After the war, political forces in the country began encroaching on Georgescu-Roegen. Before and during the war, Romania had already passed through three successive dictatorships, and the fourth one was now imminent. Plenty of items on Georgescu-Roegen's track record antagonised both the native Romanian communists and the Soviet authorities that still occupied the country: His top membership of the Peasants' Party, in open opposition to the Communist Party; his chief negotiating position in the Armistice Commission, defending Romania's sovereignty against the occupying power; and his earlier affiliation with capitalist US as a Rockefeller research fellow at Harvard University. Political repression in the country intensified as the rise to power of the communists was completing, and Georgescu-Roegen finally realised it was time to get away: "... I had to flee Romania before I was thrown into a jail from which no one has ever come out alive."

Having visited Turkey before on official business, Georgescu-Roegen was able to use his contacts there to notify Schumpeter and Leontief at Harvard University in the U.S. about his flight.
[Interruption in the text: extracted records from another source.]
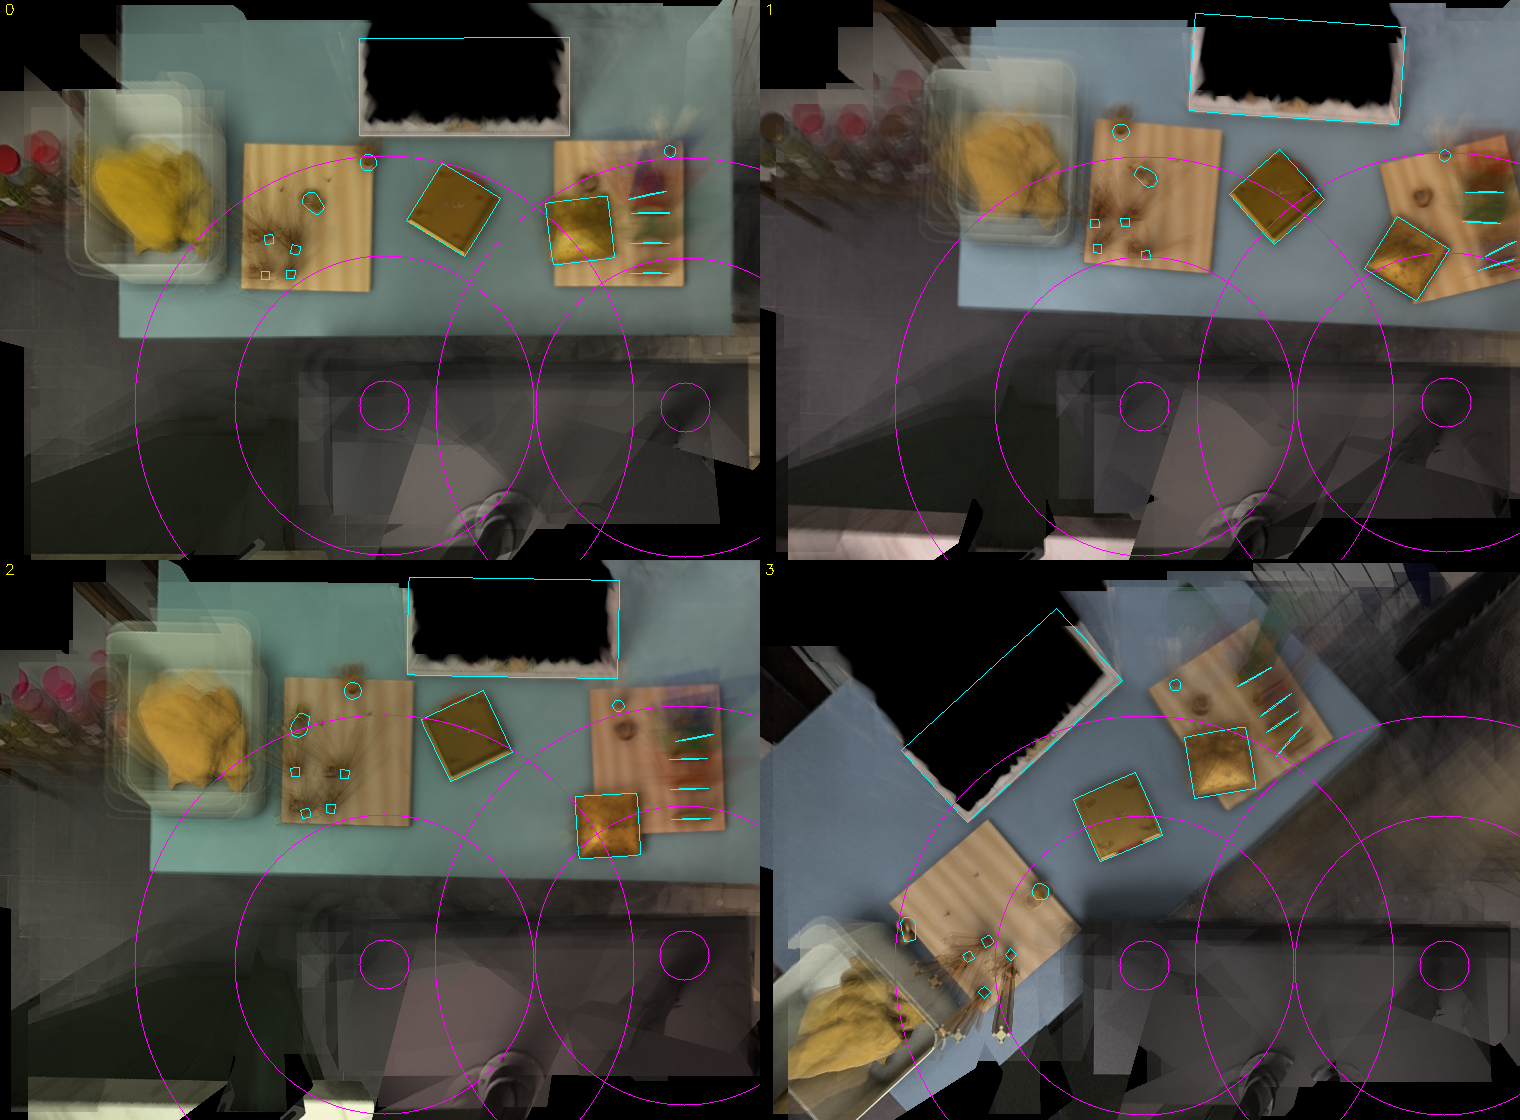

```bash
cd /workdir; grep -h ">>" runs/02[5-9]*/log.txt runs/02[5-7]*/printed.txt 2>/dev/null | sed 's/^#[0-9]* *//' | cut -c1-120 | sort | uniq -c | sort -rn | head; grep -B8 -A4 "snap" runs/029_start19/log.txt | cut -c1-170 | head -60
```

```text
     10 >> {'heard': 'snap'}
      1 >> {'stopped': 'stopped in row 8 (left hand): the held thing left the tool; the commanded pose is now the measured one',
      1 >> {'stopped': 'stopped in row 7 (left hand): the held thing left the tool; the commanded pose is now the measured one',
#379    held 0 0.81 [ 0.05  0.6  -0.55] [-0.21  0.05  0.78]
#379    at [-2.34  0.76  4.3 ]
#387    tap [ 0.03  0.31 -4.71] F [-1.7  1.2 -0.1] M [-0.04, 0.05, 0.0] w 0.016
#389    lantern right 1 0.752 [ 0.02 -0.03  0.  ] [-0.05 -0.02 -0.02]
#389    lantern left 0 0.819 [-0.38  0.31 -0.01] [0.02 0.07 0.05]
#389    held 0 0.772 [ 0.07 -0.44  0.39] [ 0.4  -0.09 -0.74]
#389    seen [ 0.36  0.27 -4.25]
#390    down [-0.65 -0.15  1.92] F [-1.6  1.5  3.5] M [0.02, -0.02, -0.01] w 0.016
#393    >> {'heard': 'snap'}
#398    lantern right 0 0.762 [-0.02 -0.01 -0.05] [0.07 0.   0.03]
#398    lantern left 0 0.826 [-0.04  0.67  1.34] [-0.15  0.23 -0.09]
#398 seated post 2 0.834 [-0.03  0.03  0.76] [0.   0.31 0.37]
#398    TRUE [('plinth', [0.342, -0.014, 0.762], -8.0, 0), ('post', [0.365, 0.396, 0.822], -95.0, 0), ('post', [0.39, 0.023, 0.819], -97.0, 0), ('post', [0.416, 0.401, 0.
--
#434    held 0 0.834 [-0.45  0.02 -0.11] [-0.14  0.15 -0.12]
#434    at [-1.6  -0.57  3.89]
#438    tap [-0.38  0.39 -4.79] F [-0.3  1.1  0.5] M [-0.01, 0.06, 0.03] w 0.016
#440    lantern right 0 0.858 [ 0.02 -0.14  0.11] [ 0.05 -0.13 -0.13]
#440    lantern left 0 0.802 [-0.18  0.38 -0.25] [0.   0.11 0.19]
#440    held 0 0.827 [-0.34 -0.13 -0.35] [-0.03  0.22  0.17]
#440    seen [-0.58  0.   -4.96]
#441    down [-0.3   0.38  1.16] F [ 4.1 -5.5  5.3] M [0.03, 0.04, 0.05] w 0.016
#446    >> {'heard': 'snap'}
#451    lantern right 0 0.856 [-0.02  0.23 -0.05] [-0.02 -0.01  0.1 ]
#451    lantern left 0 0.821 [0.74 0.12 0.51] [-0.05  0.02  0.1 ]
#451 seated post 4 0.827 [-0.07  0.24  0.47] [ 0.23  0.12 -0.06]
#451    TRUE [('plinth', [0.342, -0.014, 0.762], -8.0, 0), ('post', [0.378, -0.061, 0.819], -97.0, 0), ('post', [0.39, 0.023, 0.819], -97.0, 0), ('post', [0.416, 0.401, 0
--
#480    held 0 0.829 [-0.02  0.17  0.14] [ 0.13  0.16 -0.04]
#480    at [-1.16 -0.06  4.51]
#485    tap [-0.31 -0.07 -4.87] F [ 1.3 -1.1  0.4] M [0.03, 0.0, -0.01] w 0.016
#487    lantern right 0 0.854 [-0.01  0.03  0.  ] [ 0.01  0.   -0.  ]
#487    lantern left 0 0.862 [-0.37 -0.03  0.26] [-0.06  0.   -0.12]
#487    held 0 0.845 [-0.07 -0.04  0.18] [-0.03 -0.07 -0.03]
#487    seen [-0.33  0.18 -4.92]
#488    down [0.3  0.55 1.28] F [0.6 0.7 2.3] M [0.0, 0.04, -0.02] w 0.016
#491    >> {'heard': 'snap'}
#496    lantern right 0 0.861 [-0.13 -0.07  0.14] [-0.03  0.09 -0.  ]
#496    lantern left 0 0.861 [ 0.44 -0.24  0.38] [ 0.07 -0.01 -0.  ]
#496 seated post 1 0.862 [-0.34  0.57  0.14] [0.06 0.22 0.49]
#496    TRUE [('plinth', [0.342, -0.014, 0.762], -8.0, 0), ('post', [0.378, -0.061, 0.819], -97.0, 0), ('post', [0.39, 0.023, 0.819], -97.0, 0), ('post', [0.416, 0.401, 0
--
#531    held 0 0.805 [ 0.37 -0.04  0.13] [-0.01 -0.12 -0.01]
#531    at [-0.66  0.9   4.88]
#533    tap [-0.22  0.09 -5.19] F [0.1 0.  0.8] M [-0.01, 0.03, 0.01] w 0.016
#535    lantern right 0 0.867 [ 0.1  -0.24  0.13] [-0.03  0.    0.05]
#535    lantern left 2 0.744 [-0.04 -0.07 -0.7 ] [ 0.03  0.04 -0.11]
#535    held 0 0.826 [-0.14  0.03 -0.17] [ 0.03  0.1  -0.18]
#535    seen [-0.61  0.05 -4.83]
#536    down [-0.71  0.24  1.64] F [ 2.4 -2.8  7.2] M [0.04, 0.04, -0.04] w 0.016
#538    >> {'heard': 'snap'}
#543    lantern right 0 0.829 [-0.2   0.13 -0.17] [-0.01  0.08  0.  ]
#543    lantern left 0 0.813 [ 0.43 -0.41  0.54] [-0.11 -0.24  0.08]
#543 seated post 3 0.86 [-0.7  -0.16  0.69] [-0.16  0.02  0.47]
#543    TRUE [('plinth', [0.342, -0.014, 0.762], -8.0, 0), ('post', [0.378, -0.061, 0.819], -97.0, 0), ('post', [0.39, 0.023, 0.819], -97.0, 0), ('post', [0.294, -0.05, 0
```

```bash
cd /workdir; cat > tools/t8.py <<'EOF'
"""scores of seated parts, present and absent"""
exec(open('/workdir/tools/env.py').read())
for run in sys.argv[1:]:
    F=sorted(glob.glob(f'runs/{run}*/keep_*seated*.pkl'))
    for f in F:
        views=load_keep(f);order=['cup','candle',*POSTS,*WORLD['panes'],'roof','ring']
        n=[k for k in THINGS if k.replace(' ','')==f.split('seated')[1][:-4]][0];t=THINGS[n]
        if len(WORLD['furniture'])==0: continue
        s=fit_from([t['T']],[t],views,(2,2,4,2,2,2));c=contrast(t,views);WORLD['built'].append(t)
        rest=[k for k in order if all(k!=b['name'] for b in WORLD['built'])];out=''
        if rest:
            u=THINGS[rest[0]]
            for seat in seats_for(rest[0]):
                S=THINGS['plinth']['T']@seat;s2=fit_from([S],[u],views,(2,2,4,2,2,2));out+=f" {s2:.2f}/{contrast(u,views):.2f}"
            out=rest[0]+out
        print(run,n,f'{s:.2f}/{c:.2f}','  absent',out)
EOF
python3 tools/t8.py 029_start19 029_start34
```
Leontief offered Georgescu-Roegen a position at Harvard, and made the necessary arrangements for the couple in advance of their arrival there.

=== Settling in the United States, years at Vanderbilt University ===
After a journey from Turkey through continental Europe, Georgescu-Roegen and his wife reached Cherbourg in France, from where they crossed the Atlantic by ship. Georgescu-Roegen's arrival at Harvard in summer 1948 was something of a return for him there. Only now, the circumstances were very different from what they had been in the 1930s: He was no longer a promising young scholar on a trip abroad, supported and sponsored by his native country; instead, he was a middle-aged political refugee who had fled a communist dictatorship behind the Iron Curtain. Yet, he was welcomed at Harvard just the same, obtaining employment as a lecturer and research associate, collaborating with Wassily Leontief on the Harvard Economic Research Project and other subjects. This was not a permanent position, however.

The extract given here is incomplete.